If all goes well, that would open the way for a “first flight” during the summer months. A series of flight tests would have to be conducted as part of what’s typically an 18- to 24-month process for gaining airworthiness certification from the Federal Aviation Administration. Only then will Stratolaunch be in a position to start midflight rocket launches.

That timeline suggests that Stratolaunch’s “first launch” would take place no earlier than 2020.

The Stratolaunch flight profile calls for carrying up to 550,000 pounds’ worth of rockets and payloads beneath the center of the plane’s wings, between the two fuselages. When the plane reaches an altitude in the neighborhood of 35,000 feet, the rockets would be dropped from the mothership, fire up their engines and press onward to orbit.
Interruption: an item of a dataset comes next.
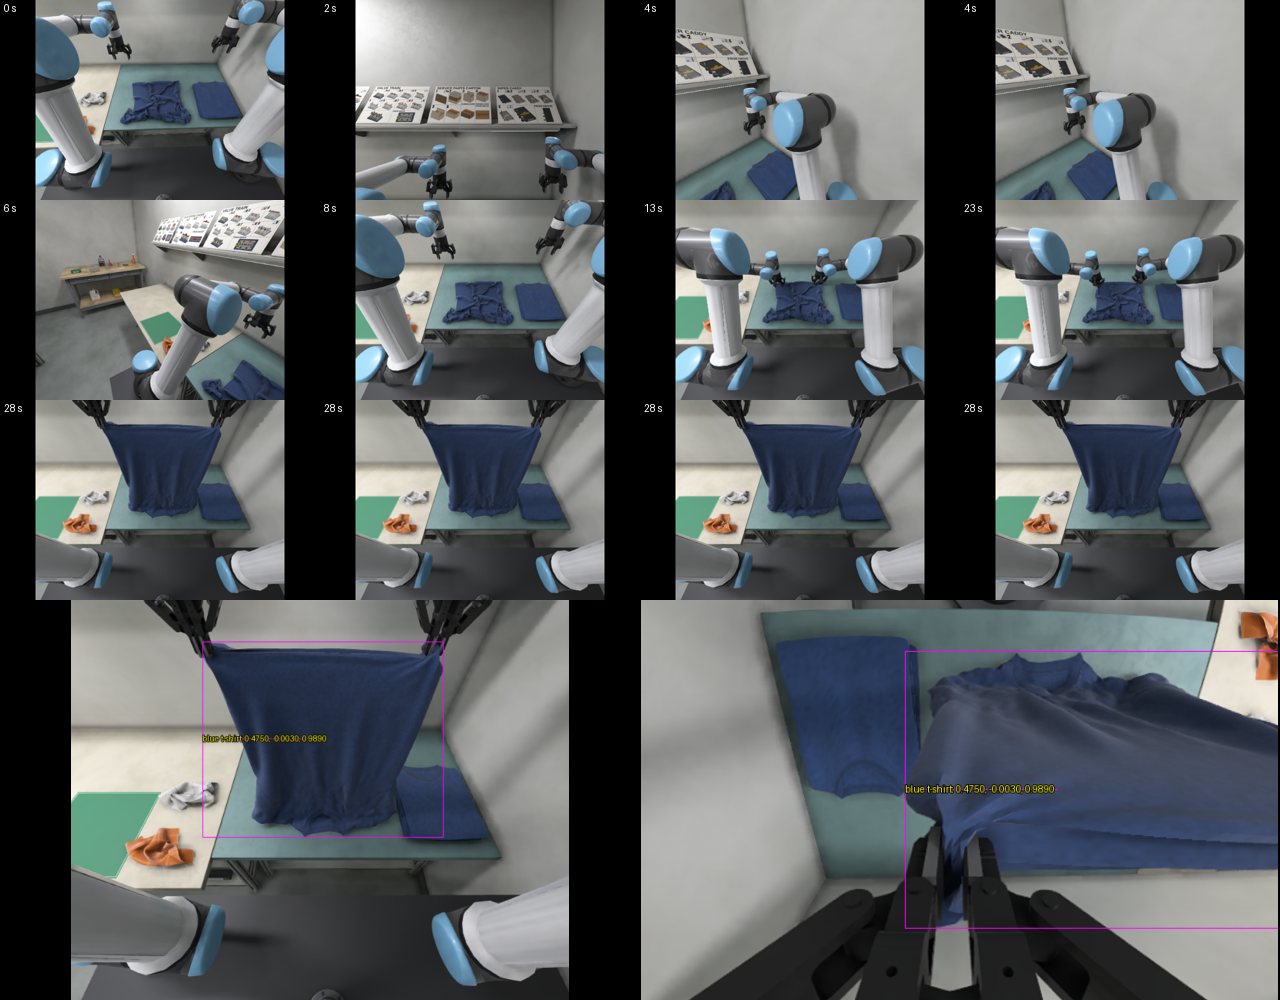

Such a system would allow for a launch into any orbital inclination, from anyplace within range of a suitable runway. It’s a super-sized version of the air-launch concept used for the SpaceShipOne rocket plane project that Allen bankrolled more than a decade ago, as well as for Virgin Galactic’s SpaceShipTwo and Virgin Orbit’s LauncherOne systems

Eventually, the plane could accommodate up to three rockets for separate launches during a single sortie. But for the first launches, the plane will carry only one 50,000-pound Orbital ATK Pegasus XL rocket. That’s meant to simplify the process for getting regulatory clearance for the initial launches, because the Pegasus is already being air-launched in this way from Orbital ATK’s modified Lockheed L-1011 carrier plane.

Stratolaunch says it hasn’t yet signed up customers, but it intends to put commercial payloads on its first launches — perhaps at a discounted rate. (Don’t expect to see another sports car put into space.)

What sorts of payloads could Stratolaunch launch? The likeliest prospects are small satellites for commercial, governmental or military applications. Allen has said he’s particularly interested in applications that address his own interests — which include wildlife conservation, climate change and countering illegal fishing.

The company is also working on a design for a reusable space plane that could be air-launched to deploy satellites in orbit, or eventually carry people into space. That project, known as “Black Ice,” is probably at least five years away from taking flight.

Eventually, Allen and his Stratolaunch team envision creating a launch system that makes getting into space as easy as scheduling a trip from Los Angeles to Washington, D.C., on an ordinary airplane — that is, an airplane that doesn’t have six engines, two fuselages and a wing that’s wider than a football field.